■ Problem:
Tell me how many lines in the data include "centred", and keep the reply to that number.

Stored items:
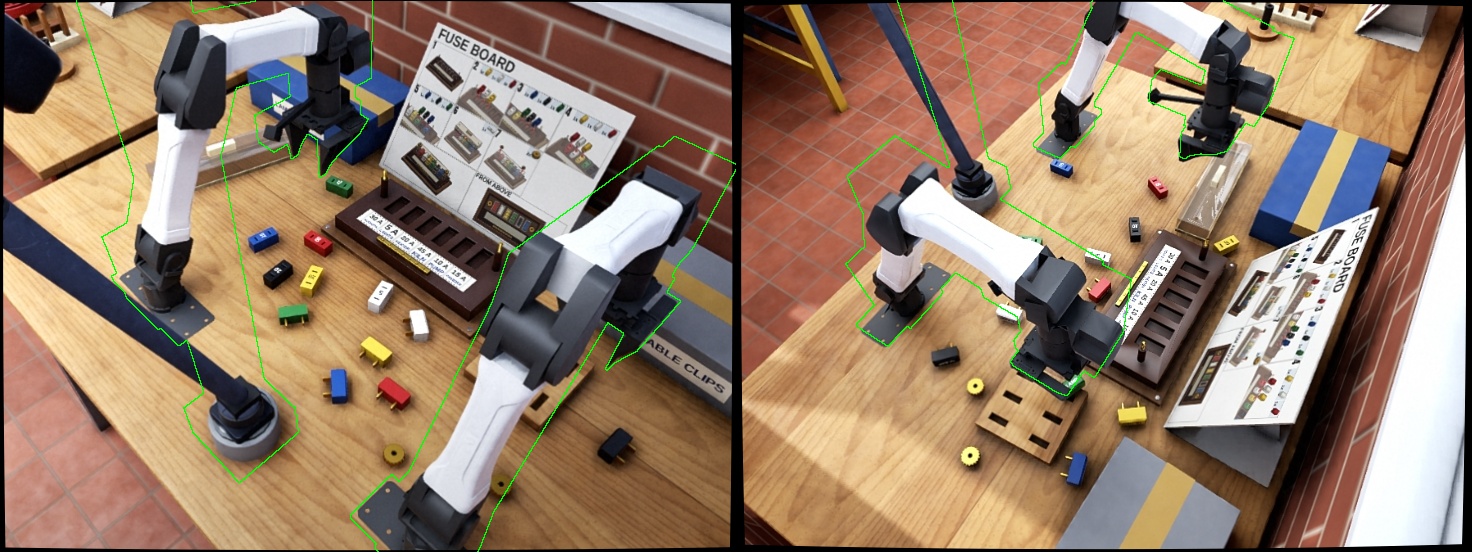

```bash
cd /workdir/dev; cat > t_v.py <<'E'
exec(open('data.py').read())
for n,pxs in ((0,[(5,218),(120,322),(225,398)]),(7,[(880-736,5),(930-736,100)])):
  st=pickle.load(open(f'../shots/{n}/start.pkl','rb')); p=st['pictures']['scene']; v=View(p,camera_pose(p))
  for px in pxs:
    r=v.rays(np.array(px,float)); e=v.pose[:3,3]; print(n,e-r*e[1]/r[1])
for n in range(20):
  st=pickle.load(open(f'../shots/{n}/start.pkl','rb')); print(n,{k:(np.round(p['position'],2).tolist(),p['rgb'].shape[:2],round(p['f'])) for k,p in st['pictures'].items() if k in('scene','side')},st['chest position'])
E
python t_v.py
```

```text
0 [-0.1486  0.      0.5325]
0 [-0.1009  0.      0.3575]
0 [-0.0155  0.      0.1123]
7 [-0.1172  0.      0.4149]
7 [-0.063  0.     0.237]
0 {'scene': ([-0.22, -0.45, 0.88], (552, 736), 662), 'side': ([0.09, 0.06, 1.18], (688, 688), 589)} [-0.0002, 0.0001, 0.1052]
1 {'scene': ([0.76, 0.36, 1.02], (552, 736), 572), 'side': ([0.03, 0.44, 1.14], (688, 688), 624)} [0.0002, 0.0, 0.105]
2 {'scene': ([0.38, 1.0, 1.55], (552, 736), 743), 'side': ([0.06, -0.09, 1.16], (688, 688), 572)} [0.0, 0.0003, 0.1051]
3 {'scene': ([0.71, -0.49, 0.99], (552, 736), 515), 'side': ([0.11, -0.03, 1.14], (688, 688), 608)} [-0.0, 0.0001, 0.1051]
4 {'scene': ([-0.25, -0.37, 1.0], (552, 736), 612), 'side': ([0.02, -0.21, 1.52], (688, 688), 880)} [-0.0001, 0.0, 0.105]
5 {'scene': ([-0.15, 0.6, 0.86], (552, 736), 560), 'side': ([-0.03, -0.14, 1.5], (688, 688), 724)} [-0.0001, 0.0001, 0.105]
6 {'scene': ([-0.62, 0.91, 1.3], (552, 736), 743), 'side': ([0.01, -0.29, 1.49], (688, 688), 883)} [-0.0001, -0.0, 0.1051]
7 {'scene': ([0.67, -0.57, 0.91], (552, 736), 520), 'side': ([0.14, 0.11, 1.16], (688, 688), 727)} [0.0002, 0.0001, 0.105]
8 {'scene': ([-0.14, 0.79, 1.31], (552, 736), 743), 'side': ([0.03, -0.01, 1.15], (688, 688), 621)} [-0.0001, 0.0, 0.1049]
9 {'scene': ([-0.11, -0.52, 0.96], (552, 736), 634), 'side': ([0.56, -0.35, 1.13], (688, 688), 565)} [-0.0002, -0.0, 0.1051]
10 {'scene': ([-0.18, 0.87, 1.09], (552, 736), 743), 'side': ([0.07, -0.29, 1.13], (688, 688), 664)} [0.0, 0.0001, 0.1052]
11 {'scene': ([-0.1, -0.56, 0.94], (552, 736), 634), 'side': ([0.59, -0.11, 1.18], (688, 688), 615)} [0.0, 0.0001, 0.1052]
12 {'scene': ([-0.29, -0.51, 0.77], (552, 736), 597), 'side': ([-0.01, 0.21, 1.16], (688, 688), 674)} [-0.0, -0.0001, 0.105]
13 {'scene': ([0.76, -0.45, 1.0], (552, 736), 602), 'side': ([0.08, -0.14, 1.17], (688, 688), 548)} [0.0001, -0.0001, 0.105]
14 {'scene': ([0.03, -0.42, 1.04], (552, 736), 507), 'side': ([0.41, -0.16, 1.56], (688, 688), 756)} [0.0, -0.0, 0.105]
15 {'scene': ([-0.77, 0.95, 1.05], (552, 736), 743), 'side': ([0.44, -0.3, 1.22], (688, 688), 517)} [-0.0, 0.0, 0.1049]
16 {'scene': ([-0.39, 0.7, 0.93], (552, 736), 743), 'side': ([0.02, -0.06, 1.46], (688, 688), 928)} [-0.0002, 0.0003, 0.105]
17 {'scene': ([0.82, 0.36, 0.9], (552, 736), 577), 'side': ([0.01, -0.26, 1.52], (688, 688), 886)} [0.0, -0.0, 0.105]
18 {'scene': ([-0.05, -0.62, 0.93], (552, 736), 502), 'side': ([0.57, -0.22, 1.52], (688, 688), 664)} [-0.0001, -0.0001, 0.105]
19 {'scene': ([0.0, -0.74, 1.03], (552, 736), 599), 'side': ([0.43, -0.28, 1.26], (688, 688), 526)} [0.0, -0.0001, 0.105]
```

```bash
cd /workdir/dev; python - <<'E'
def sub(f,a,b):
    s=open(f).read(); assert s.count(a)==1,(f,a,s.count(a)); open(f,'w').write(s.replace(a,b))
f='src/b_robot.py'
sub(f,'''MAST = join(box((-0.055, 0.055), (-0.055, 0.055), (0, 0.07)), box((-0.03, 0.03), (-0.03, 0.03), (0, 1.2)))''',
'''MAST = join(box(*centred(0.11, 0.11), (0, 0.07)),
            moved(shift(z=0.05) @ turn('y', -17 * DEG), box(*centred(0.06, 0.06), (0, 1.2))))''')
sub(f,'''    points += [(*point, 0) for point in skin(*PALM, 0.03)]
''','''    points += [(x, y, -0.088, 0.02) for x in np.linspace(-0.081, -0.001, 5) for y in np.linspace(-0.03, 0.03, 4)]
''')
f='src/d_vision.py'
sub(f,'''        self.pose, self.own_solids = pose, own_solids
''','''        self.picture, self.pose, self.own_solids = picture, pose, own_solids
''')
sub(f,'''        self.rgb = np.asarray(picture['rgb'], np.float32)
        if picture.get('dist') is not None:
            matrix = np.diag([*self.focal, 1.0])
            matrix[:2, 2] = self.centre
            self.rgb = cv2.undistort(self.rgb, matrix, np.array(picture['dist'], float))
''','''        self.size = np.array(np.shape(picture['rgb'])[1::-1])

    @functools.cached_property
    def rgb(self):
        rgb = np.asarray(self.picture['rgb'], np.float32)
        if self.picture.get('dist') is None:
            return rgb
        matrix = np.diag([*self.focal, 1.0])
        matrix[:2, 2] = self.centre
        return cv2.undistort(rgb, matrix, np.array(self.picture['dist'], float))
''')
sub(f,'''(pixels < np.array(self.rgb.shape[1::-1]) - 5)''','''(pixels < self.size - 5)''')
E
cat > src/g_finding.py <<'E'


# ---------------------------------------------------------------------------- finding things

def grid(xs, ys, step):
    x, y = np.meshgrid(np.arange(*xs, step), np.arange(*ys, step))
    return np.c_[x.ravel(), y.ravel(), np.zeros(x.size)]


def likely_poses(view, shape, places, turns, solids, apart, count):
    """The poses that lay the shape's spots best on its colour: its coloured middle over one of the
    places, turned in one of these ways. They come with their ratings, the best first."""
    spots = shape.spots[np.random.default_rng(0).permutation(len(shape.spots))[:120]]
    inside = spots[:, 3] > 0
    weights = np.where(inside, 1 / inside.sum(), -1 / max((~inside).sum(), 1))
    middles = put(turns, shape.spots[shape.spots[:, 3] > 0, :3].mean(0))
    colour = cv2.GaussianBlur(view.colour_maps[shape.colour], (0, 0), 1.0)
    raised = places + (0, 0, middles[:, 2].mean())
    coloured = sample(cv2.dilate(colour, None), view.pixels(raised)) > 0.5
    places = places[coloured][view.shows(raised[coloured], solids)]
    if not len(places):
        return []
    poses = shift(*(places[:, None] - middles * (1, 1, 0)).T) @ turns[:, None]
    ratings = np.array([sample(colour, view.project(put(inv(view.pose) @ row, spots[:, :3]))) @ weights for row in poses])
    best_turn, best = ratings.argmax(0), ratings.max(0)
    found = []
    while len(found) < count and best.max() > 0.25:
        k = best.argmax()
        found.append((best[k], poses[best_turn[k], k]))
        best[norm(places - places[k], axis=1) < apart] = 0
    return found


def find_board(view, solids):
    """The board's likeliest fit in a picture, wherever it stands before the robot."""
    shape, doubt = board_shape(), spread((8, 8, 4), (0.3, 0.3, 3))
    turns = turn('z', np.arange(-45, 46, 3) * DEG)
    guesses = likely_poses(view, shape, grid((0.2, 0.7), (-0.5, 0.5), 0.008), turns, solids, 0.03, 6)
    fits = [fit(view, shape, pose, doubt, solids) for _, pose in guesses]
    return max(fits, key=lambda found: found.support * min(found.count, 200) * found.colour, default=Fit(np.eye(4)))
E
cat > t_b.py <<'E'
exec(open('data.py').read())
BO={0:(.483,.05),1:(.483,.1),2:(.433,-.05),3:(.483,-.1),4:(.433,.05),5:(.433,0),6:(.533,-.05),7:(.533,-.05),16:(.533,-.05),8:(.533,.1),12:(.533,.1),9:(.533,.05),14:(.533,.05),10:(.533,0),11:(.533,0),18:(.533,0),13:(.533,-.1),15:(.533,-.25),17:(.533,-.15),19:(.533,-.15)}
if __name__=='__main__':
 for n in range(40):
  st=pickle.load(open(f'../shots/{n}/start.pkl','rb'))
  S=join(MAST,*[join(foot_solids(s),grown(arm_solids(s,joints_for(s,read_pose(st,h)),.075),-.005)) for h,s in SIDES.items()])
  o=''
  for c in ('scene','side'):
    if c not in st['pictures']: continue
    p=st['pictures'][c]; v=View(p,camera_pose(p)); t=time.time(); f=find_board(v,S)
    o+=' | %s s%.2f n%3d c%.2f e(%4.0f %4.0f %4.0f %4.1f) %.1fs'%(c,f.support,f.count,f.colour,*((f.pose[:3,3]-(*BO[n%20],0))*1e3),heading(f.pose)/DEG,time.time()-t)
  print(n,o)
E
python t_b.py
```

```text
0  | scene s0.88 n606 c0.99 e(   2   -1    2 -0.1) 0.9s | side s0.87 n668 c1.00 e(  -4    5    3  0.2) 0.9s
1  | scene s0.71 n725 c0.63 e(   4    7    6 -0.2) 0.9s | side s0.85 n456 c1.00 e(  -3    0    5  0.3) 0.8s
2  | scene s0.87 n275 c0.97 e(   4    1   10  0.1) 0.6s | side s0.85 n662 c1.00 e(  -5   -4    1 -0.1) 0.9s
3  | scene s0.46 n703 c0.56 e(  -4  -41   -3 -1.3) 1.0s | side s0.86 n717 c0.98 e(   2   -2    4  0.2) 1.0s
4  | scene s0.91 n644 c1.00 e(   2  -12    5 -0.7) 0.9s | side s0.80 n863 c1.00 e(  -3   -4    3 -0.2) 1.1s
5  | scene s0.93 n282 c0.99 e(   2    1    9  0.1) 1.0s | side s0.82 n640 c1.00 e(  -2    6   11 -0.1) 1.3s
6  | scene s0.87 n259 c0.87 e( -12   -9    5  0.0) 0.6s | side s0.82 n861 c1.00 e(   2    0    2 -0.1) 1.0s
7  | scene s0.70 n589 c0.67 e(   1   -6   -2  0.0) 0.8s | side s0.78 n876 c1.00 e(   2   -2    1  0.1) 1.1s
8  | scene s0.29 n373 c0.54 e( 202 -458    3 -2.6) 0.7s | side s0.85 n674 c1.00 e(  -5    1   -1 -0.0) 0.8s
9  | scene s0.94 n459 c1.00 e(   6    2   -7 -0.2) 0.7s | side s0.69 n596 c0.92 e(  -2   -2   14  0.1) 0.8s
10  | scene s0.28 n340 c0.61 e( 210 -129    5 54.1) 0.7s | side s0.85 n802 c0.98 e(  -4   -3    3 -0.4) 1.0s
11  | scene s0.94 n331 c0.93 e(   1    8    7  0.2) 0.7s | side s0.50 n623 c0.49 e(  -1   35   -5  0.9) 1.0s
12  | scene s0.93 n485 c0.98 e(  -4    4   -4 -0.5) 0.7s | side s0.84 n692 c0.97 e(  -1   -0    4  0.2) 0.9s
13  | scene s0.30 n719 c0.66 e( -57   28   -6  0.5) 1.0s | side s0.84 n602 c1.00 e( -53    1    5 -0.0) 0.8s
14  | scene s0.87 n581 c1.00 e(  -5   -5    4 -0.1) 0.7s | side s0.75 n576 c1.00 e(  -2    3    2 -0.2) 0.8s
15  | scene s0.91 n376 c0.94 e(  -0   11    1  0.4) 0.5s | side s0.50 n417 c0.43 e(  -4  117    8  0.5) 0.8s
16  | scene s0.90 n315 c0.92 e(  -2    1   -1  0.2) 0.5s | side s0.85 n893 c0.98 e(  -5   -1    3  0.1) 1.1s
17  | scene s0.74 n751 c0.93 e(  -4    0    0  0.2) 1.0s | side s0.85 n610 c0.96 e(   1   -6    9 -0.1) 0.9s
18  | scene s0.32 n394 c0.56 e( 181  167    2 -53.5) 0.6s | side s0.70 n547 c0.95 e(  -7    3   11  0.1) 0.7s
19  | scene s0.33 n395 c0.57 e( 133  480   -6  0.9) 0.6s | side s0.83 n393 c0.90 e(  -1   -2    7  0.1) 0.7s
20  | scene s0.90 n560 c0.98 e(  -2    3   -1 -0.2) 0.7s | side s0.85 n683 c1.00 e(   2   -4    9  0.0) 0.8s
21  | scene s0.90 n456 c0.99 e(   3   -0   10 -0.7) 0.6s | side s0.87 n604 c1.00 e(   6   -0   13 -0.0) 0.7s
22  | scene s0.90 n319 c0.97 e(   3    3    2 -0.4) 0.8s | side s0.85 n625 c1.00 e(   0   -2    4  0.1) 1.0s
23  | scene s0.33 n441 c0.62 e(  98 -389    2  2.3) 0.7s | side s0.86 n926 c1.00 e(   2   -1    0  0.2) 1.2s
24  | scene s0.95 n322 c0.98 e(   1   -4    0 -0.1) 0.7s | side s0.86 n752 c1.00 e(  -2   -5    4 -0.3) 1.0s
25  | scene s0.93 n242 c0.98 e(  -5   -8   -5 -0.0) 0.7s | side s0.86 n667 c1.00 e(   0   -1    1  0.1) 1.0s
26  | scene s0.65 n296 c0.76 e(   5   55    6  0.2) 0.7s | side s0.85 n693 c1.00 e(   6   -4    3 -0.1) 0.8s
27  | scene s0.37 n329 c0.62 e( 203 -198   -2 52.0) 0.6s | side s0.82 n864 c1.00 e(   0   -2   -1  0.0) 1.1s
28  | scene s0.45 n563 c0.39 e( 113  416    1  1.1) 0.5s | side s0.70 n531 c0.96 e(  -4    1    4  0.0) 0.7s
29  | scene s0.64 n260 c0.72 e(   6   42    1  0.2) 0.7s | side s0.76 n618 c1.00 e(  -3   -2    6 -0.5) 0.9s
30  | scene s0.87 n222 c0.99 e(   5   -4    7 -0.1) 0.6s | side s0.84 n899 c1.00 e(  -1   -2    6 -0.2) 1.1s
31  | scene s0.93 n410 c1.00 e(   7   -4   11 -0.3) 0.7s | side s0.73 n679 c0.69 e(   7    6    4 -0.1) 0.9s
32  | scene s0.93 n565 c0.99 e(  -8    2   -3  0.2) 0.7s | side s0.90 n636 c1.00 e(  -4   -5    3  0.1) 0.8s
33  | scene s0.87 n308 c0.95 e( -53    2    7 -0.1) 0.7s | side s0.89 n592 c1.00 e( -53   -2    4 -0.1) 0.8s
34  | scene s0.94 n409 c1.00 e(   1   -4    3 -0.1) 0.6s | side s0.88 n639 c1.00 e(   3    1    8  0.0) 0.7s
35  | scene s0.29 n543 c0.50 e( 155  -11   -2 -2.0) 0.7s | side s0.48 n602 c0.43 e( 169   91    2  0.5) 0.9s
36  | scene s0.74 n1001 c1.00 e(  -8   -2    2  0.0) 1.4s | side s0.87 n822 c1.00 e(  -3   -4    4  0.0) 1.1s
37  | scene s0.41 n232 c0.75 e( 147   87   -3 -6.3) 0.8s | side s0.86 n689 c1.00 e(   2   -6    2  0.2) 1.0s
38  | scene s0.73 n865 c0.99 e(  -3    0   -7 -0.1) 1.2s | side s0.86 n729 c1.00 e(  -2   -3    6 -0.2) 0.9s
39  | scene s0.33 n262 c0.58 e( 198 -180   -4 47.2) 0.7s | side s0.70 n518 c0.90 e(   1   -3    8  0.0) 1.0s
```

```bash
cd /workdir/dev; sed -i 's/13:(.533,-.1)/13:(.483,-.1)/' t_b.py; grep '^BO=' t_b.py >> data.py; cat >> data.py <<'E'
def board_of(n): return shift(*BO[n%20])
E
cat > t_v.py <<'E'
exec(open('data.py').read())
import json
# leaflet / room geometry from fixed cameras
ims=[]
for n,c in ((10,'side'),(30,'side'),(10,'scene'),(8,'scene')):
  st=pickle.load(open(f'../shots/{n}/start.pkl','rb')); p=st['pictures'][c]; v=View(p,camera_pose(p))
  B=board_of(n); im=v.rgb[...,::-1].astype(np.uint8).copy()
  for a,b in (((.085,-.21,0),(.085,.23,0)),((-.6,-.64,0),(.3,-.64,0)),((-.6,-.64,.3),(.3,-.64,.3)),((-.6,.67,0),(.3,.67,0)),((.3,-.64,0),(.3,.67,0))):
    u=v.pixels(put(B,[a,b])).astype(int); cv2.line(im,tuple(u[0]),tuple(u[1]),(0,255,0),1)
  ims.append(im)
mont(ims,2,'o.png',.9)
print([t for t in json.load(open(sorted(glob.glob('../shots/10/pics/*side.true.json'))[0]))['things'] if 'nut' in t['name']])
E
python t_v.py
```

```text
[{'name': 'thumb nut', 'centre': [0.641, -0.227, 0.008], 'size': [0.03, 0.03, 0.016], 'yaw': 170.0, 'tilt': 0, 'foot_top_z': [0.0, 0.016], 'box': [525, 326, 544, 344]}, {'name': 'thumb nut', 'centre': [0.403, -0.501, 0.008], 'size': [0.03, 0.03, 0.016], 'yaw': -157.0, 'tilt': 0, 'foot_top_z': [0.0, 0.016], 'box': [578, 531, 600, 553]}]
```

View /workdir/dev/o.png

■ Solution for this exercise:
2